Results of quantitative analysis favored balneological interventions in adjunct to standard treatment compared to standard treatment alone when evaluating effects on a long-term overall QoL of patients with knee OA. Findings also show that real balneological interventions (hot mineral baths or mud/peloid packs) were significantly better than sham balneological interventions (tap water immersion or hot packs) in improving pain as a QoL item. This difference was probably due to specific (hydromineral and crenotherapeutic) mechanisms of action of thermal mineral waters and therapeutic muds/peloids with their chemo-physical properties, which can modulate endocrinological changes responsible for inflammation and pain reduction [25]. On the other hand, social function did not appear to be influenced by the treatment per se, maybe because, regardless of the type of intervention (real or sham), patients were asked for a short period to regularly go to a spa center, where they could relax, socialize with other people and where they were carefully assessed by dedicated physicians. Both real and sham balneological interventions may enhance self-perception of well-being and social function, possibly thanks to common placebo effects, which are mainly the rituality itself of an intervention, the treatment context and the patient–clinician relationship [49, 50]. Moreover, detailed medical interviews are reported to be beneficial for patients even in terms of psychosocial QoL, compliance, and satisfaction [51], and consist, in fact, of a true intervention in terms of rituality.

Limitations

Included studies were heterogeneous in terms of demographic and clinical characteristics of patients (age, sex, disease severity and duration, obesity and other comorbidities), comparison group type, association of balneological interventions with non-balneological treatments (exercises, massage, physical therapy, etc.), and scales used to measure the participants’ QoL, as shown in Table 1. To pool data from different trials, it was, therefore, necessary to use approximations which were considered acceptable because of scarce data about the topic and because of the nature of analyzed outcomes.
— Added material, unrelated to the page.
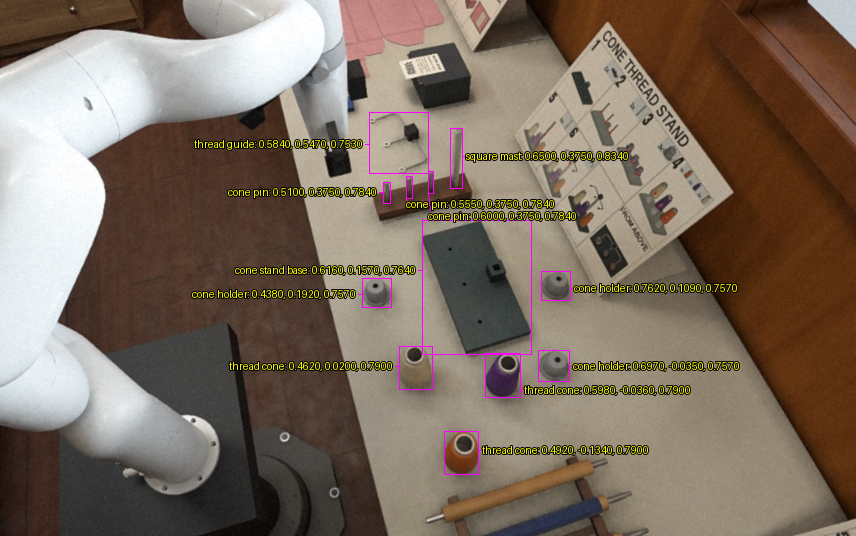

Trials were conducted in different countries and, even though questionnaires were translated in the participants’ native language, social and cultural differences may have played a role in determining the patients’ perceived and reported QoL. Moreover, the the overall risk of bias of included studies tended to be high. Although potential publication bias has to be considered, it is to acknowledge that scarce evidence exists about the topic and most studies involved a limited number of participants. Funnel plot test has been performed only for the first meta-analysis with a small number of included studies. Furthermore, funnel plots have to be interpreted with caution, because even if they are widely used, it is not completely clear whether they are accurate tools to predict publication bias [52].

Conclusions

In conclusion, even though limitations of included studies must be taken into account, evidence shows that BT and spa therapy can significantly improve QoL of patients with knee OA. Moreover, BT and spa therapy may have a role in the reduction of drug consumption and improvement of algofunctional indexes among patients with knee OA. More trials with a higher number of patients and different types of balneological interventions are needed to better determine their effects on QoL. Furthermore, it is relevant to evaluate to what extent different chemical and physical properties of waters and muds/peloids may influence results. Further investigation is needed to better understand which QoL items are more likely to ameliorate in response to balneological treatments.